Второй выстрел Чаадаева: «Я не могу любить родину с закрытыми глазами, с преклоненной головой, с запертыми устами…»
У нас нет истинной истории. «Мы живем лишь в самом ограниченном настоящем без прошедшего и без будущего, среди плоского застоя. И если мы иногда волнуемся, то не в ожидании или не с пожеланием какого-нибудь общего блага, а в ребяческом легкомыслии младенца, когда он тянется и протягивает руки к погремушке, которую ему показывает кормилица».
Третий выстрел: «Мы ошиблись с выбором религии».
Пушкин бросится в ноябре 1836 писать гневное письмо Чаадаеву: «Вы говорите, что источник, откуда мы черпали христианство, был нечист, что Византия была достойна презрения и презираема и т. п. Ах, мой друг, разве сам Иисус Христос не родился евреем и разве Иерусалим не был притчею во языцех? Евангелие от этого разве менее изумительно? У греков мы взяли евангелие и предания, но не дух ребяческой мелочности и словопрений. Нравы Византии никогда не были нравами Киева».
Не бывает ошибочной истории. Пушкин здесь беспощаден: «Я далеко не восторгаюсь всем, что вижу вокруг себя; как литератора — меня раздражают, как человека с предрассудками — я оскорблен, — но клянусь честью, что ни за что на свете я не хотел бы переменить отечество или иметь другую историю, кроме истории наших предков, такой, какой нам бог ее дал». (Выделено мною. – М.Г.)
Четвертый выстрел: «Горе народу, если рабство не смогло его унизить, такой народ создан, чтобы быть рабом».
Пятый выстрел: «Русский народ — урок для других народов».

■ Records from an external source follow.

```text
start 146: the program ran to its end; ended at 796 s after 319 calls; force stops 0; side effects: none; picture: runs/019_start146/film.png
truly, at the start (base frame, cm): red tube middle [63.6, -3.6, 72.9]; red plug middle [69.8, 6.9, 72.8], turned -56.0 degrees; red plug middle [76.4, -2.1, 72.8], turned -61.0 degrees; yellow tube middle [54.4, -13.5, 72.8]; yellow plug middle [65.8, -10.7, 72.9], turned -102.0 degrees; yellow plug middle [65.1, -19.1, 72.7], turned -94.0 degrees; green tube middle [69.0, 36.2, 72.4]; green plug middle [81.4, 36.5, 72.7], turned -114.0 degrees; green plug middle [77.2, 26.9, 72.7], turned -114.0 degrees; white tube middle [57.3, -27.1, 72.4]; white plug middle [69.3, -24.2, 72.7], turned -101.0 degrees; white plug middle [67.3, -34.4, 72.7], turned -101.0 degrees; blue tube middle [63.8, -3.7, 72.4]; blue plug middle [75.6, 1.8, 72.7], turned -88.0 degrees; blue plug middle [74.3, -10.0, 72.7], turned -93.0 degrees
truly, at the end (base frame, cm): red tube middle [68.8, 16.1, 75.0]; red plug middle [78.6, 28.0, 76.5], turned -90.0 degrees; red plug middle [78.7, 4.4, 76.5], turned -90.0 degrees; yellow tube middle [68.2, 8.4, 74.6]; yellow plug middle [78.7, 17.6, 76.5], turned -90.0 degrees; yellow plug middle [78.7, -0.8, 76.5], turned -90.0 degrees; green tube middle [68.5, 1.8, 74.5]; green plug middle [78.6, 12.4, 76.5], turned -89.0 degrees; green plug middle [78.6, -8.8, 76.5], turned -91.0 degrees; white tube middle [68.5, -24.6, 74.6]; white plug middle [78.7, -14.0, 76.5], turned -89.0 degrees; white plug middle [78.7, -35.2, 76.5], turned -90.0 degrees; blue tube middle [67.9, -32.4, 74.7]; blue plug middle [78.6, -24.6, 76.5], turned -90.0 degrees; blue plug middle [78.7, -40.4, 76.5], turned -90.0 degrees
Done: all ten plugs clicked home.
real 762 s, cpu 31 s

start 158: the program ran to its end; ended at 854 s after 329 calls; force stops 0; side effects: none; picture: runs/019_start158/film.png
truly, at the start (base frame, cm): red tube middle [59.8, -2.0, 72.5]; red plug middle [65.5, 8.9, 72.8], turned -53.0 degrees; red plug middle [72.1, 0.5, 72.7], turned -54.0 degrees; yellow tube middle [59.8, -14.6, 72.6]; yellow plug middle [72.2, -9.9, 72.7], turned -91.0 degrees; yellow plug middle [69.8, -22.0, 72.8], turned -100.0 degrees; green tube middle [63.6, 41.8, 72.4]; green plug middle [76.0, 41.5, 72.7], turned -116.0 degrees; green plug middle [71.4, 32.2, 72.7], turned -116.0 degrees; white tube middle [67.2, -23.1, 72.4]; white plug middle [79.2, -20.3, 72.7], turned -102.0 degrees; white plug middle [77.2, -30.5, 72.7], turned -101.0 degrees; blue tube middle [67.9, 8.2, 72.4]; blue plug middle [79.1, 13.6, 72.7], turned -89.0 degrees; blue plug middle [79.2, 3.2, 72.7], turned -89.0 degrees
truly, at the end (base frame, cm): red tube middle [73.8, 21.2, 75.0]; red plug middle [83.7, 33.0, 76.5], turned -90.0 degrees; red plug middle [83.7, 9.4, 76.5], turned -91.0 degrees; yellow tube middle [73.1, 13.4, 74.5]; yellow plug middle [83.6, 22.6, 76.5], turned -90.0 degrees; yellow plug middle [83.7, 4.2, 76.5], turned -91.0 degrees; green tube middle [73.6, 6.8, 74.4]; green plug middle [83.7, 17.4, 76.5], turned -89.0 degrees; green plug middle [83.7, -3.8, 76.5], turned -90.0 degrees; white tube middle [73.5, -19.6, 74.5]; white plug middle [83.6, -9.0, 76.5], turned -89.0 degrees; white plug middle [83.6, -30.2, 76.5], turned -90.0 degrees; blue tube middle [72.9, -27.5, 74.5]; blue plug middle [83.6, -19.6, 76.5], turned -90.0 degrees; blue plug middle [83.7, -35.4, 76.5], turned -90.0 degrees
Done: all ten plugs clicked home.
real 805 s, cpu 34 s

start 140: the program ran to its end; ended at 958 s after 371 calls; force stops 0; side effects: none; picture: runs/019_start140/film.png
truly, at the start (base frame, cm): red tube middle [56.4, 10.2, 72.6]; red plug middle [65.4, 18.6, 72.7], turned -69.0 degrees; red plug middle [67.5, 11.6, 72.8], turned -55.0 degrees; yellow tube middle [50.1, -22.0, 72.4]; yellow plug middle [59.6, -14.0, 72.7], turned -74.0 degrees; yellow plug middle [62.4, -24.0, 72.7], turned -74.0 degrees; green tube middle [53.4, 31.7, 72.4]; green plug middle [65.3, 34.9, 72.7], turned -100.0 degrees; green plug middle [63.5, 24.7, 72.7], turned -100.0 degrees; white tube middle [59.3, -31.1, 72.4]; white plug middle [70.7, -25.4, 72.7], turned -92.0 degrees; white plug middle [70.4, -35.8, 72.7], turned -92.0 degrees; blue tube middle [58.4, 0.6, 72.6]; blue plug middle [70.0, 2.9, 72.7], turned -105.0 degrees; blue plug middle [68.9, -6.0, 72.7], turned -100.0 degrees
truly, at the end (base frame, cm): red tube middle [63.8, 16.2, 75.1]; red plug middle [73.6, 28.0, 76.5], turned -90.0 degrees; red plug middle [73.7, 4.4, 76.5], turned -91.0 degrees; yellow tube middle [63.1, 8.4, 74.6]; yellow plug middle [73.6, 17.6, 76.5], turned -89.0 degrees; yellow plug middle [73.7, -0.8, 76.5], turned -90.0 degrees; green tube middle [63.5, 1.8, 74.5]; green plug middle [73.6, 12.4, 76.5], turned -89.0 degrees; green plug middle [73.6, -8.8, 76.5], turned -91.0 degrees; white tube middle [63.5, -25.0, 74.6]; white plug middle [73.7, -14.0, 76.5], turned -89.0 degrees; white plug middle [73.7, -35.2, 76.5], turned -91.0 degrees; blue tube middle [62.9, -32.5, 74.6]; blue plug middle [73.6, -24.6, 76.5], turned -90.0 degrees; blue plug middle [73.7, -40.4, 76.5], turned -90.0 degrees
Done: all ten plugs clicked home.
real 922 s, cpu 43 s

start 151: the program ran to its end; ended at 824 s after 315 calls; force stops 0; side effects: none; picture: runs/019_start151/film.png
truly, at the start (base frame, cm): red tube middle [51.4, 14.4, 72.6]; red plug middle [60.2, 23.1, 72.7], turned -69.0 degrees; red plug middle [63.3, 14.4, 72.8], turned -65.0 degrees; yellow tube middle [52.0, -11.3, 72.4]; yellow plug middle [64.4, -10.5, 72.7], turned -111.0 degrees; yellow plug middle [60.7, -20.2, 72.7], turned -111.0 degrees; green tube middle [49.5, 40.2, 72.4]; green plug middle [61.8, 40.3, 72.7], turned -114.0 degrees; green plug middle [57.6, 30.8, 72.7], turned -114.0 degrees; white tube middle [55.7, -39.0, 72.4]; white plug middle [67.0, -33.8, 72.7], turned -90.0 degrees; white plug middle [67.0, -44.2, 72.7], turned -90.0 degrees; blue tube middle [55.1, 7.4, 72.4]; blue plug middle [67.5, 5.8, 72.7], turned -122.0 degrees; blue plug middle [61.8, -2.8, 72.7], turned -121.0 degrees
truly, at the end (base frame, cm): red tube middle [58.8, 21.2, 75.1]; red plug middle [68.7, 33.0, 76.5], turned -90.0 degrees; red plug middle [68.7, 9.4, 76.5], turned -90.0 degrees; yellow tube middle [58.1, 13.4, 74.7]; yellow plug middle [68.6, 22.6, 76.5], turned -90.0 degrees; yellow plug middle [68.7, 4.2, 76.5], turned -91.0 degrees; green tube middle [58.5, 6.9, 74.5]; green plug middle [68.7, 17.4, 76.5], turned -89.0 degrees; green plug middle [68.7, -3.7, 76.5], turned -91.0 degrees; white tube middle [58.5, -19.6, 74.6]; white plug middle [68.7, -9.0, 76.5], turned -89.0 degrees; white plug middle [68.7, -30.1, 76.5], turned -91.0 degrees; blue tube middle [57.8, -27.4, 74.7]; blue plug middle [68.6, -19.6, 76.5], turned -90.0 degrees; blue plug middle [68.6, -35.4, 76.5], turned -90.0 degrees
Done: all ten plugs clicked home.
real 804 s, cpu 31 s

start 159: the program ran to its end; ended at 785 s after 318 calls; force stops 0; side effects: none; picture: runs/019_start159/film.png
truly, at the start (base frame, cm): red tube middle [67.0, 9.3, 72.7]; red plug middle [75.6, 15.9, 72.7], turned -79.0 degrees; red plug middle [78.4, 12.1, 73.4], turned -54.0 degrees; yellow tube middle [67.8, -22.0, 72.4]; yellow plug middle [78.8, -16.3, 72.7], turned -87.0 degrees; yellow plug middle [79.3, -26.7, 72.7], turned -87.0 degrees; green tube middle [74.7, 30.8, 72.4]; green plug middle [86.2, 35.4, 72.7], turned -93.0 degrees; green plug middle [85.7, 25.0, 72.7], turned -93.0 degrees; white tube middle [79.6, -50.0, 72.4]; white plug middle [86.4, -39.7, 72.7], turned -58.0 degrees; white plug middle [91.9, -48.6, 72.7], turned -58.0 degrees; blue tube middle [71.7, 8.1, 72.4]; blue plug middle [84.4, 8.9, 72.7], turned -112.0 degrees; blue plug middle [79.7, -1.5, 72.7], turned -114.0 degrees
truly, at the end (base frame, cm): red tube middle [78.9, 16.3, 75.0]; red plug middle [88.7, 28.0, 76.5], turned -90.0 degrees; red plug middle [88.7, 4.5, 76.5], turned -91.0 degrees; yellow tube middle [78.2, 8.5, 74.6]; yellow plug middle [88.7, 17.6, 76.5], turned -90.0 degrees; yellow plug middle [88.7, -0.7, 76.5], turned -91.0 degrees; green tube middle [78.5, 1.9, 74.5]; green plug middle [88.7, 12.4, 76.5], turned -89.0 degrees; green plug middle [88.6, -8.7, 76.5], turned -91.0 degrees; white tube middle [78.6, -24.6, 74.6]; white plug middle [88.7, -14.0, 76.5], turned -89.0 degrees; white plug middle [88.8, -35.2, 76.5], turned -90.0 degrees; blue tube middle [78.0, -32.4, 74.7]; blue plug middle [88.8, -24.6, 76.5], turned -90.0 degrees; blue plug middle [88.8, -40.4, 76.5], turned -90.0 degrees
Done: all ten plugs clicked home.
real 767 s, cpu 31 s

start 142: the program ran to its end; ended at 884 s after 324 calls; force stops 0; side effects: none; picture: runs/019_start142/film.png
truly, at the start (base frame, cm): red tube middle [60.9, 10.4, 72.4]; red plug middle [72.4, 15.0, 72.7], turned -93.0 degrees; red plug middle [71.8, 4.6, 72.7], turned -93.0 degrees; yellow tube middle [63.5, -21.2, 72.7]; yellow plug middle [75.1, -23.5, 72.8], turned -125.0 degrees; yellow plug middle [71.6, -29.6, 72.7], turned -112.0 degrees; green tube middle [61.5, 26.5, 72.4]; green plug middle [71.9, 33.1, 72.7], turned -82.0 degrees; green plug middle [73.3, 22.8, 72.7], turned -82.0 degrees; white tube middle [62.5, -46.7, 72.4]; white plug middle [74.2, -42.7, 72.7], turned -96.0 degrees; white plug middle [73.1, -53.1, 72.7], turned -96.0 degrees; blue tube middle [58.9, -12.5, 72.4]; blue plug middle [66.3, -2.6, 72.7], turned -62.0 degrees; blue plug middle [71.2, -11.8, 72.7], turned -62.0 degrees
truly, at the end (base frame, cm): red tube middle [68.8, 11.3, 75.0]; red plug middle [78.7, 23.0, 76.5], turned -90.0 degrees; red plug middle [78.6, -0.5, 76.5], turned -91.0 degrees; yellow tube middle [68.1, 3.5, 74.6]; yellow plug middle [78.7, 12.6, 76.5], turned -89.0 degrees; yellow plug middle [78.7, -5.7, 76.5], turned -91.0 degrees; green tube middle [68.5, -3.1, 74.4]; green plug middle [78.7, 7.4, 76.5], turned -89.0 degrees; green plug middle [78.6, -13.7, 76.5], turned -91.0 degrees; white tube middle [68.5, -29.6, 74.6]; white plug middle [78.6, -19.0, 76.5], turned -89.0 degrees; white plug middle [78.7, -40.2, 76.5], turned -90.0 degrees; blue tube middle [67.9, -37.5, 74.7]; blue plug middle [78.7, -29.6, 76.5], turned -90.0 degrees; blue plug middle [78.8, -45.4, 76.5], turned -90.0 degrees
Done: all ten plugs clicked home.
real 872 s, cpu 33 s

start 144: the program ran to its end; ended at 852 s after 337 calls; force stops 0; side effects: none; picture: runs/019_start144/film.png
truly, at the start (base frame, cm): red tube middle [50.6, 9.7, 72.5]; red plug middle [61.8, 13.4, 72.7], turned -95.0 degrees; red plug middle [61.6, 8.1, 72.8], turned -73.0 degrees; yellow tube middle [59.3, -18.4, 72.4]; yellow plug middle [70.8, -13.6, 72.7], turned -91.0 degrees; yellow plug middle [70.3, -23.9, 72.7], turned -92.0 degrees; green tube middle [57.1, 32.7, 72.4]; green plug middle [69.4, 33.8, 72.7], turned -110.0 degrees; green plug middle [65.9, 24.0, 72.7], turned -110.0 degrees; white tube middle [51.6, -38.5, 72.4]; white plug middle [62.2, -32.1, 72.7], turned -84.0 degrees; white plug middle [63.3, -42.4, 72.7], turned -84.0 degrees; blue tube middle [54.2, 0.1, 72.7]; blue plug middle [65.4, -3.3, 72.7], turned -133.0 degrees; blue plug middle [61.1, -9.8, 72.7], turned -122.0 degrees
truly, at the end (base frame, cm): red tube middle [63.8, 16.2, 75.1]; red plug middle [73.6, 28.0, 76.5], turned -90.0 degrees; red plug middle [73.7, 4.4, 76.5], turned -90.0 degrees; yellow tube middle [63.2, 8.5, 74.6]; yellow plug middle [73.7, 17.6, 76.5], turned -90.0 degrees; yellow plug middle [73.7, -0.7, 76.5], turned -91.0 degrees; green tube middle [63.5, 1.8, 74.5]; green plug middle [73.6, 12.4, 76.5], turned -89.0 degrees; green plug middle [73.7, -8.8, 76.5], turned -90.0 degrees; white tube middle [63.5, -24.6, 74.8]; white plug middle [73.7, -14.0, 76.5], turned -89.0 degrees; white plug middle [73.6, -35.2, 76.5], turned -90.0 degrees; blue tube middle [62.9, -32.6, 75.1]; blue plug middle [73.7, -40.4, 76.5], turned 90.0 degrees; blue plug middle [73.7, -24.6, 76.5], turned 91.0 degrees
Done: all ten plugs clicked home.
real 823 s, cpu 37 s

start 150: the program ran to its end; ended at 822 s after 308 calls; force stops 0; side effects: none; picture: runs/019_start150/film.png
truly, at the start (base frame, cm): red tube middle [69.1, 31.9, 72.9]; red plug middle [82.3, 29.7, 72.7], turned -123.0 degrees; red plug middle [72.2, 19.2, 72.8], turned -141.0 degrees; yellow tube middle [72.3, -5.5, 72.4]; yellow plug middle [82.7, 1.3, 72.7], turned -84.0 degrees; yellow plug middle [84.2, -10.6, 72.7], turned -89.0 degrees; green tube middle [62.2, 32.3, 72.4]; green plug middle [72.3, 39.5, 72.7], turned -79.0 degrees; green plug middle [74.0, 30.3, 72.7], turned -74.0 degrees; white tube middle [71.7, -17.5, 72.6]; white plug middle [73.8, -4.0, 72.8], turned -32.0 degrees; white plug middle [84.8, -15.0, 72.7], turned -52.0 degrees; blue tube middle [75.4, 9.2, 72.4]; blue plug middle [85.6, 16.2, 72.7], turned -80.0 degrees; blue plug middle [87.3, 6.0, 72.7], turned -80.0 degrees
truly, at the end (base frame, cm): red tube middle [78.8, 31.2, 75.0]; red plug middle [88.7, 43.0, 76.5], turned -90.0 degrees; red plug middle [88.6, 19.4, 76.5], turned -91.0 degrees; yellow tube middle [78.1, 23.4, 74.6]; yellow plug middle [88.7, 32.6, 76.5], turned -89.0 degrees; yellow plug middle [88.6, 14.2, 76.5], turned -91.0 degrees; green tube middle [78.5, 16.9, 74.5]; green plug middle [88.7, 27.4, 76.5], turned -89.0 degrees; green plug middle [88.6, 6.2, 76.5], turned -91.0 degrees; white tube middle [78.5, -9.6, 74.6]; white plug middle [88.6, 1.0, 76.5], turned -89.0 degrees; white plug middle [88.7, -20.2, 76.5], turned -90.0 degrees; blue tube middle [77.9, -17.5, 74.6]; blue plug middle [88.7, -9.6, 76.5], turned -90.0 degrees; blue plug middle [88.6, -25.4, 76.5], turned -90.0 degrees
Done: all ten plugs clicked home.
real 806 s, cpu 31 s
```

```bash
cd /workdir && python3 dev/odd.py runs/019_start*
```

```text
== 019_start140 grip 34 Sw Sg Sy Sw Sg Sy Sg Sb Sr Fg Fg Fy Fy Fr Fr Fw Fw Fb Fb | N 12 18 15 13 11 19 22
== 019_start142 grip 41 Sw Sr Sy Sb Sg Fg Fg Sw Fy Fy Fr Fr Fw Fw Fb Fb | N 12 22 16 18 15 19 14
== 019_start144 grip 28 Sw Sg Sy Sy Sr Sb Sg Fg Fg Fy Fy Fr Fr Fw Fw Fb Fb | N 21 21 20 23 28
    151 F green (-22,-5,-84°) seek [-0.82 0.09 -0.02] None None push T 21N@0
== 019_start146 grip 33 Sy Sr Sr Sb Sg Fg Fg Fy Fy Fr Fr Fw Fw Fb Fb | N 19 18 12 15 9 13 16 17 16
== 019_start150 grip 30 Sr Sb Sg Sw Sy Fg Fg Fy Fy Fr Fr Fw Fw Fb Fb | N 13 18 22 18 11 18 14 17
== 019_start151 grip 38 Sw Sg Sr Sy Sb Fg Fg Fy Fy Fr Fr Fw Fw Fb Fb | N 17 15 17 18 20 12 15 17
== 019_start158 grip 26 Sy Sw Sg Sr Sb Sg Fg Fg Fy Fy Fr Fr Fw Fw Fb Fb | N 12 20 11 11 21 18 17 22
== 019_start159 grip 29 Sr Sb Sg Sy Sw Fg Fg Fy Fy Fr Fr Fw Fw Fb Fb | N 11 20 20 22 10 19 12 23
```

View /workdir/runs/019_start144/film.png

Чаадаева публикуют и читают. Он актуален сегодня, когда Россия держит еще один экзамен на прочность. Есть угроза, что она не сдаст его. Нет идей. Нет людей, способных честно как врач поставить диагноз. Гуманитарные науки настолько ослабели — особенно философия, экономика, социология – что невозможно назвать практически ни одной фамилии живого современного ученого. А каким быть гуманитарным наукам после такого погрома? Да и в точных науках у нас не видно своих биллов гейтсов и стивенов джобсов. Что хорошо удалось России за ХХ век, так это вышибить из себя мозги и уничтожить самый работящий элемент – мужика. Мы хорошо воевали с врагами, правда, как поет Борис Гребенщиков, «но, по данным разведки, мы воевали сами с собой…».
Может быть, грядущий год, объявленный годом отечественной истории, подарит нам глубокие идеи, а не очередные «погремушки».
А пока – пять выстрелов в ночи. Обойма пуста.